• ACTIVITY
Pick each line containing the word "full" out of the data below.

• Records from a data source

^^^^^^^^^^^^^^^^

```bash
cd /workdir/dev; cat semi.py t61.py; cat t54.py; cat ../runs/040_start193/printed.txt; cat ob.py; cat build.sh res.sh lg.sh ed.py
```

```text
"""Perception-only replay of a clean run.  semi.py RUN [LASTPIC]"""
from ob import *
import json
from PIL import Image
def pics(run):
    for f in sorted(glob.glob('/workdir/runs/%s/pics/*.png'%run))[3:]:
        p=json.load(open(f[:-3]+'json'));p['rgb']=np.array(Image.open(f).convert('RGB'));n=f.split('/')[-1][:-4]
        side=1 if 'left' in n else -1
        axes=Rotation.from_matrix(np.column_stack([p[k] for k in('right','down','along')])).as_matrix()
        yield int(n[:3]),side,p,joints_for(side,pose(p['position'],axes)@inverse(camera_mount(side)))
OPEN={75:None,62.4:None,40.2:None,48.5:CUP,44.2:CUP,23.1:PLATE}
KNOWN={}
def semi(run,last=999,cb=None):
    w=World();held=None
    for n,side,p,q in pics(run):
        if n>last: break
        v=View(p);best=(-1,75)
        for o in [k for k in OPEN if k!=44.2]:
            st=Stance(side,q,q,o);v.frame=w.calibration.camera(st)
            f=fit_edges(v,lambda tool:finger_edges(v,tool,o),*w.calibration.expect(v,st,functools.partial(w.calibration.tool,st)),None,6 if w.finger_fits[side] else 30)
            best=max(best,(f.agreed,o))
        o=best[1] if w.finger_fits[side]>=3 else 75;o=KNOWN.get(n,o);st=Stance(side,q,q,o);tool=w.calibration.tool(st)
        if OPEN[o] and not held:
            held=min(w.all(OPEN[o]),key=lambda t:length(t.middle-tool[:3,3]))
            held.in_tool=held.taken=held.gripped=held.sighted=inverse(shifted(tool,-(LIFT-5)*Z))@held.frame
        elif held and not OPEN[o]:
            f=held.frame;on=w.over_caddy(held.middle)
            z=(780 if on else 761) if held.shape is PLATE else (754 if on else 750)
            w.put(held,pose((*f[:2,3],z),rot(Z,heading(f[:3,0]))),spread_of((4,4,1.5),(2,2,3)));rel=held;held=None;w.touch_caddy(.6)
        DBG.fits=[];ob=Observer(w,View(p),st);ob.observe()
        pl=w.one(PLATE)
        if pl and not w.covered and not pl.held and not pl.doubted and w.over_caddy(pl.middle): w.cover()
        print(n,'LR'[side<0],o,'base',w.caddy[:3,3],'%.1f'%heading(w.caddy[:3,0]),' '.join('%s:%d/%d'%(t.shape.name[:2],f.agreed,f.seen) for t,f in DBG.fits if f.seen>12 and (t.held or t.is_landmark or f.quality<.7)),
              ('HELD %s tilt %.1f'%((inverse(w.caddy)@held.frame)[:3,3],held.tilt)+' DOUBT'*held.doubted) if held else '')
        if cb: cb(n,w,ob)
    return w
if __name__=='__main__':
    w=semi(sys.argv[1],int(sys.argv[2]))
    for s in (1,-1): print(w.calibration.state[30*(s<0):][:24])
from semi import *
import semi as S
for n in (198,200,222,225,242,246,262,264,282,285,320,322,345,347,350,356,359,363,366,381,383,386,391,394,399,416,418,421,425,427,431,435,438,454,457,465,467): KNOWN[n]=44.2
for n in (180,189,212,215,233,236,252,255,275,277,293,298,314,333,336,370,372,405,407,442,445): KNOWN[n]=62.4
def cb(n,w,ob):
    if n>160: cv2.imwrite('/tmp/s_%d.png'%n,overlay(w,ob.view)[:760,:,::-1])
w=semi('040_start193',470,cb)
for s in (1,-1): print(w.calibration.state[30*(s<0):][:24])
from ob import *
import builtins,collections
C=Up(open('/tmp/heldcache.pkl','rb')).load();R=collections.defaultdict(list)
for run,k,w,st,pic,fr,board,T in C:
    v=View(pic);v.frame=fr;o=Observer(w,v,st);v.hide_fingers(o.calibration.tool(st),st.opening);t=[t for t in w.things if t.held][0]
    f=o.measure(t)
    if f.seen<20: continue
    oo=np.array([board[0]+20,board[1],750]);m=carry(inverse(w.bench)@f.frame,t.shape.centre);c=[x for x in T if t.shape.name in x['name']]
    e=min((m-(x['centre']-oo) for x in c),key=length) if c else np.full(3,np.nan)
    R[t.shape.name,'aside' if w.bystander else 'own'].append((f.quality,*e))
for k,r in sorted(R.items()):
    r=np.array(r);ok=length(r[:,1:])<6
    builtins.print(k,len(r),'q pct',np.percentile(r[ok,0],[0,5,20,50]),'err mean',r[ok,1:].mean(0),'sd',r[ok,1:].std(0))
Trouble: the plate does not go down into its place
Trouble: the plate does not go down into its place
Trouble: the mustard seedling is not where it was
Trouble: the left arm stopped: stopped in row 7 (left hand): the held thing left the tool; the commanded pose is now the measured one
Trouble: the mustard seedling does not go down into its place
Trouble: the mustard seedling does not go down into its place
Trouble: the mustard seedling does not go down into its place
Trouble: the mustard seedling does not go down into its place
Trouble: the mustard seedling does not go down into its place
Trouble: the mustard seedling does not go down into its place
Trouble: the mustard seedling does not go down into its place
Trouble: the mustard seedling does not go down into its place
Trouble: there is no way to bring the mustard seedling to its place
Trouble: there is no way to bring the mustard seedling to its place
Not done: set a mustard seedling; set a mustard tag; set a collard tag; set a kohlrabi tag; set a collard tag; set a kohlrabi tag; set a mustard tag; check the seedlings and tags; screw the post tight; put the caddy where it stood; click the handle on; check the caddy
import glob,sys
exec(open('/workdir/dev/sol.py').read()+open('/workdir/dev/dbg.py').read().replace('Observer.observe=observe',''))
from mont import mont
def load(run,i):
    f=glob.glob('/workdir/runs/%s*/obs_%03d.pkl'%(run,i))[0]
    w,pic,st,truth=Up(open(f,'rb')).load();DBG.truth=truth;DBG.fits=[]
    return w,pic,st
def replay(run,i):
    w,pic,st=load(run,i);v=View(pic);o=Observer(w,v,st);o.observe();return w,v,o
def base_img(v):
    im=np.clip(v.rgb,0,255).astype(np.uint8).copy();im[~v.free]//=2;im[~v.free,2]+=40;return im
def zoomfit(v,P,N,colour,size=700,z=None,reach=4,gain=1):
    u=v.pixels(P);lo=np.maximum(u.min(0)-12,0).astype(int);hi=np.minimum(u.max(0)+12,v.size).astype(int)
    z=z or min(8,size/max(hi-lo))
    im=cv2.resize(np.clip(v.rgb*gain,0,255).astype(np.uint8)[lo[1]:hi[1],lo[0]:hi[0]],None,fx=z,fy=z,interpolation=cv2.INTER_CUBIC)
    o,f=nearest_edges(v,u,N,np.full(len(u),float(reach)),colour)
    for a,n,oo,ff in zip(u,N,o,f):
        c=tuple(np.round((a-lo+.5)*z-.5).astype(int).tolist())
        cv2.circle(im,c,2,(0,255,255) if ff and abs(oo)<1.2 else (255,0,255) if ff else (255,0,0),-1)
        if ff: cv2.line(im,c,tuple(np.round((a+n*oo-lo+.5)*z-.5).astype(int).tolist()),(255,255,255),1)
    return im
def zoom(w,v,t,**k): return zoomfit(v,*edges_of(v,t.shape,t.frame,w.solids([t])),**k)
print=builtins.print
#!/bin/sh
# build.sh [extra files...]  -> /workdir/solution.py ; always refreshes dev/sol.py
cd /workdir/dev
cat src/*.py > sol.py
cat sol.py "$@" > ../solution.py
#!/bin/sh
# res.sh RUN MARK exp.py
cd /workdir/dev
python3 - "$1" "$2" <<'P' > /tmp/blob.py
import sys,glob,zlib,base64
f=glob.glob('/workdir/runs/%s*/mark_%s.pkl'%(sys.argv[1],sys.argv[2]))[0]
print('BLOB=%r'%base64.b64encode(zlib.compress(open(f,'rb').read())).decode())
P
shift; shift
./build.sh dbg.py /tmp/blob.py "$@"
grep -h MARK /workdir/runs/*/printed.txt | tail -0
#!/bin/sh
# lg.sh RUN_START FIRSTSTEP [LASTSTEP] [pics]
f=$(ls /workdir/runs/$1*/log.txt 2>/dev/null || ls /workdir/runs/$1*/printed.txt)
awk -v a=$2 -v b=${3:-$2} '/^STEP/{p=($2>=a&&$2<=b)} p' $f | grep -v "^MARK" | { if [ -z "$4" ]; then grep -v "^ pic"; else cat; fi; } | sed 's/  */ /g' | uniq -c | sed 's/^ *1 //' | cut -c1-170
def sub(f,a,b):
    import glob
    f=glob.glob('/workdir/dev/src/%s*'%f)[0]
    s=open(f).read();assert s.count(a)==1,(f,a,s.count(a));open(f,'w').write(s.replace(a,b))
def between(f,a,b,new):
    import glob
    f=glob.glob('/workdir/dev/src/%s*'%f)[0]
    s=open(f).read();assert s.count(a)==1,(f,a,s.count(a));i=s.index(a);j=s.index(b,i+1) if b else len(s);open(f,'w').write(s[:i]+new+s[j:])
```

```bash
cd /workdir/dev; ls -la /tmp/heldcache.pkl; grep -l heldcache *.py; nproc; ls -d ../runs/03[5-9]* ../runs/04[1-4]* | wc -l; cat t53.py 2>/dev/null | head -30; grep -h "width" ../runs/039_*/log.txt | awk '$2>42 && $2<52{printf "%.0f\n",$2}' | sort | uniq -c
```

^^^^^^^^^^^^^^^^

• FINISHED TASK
    e=min((m-(x['centre']-oo) for x in c),key=length) if c else np.full(3,np.nan)
    o,f=nearest_edges(v,u,N,np.full(len(u),float(reach)),colour)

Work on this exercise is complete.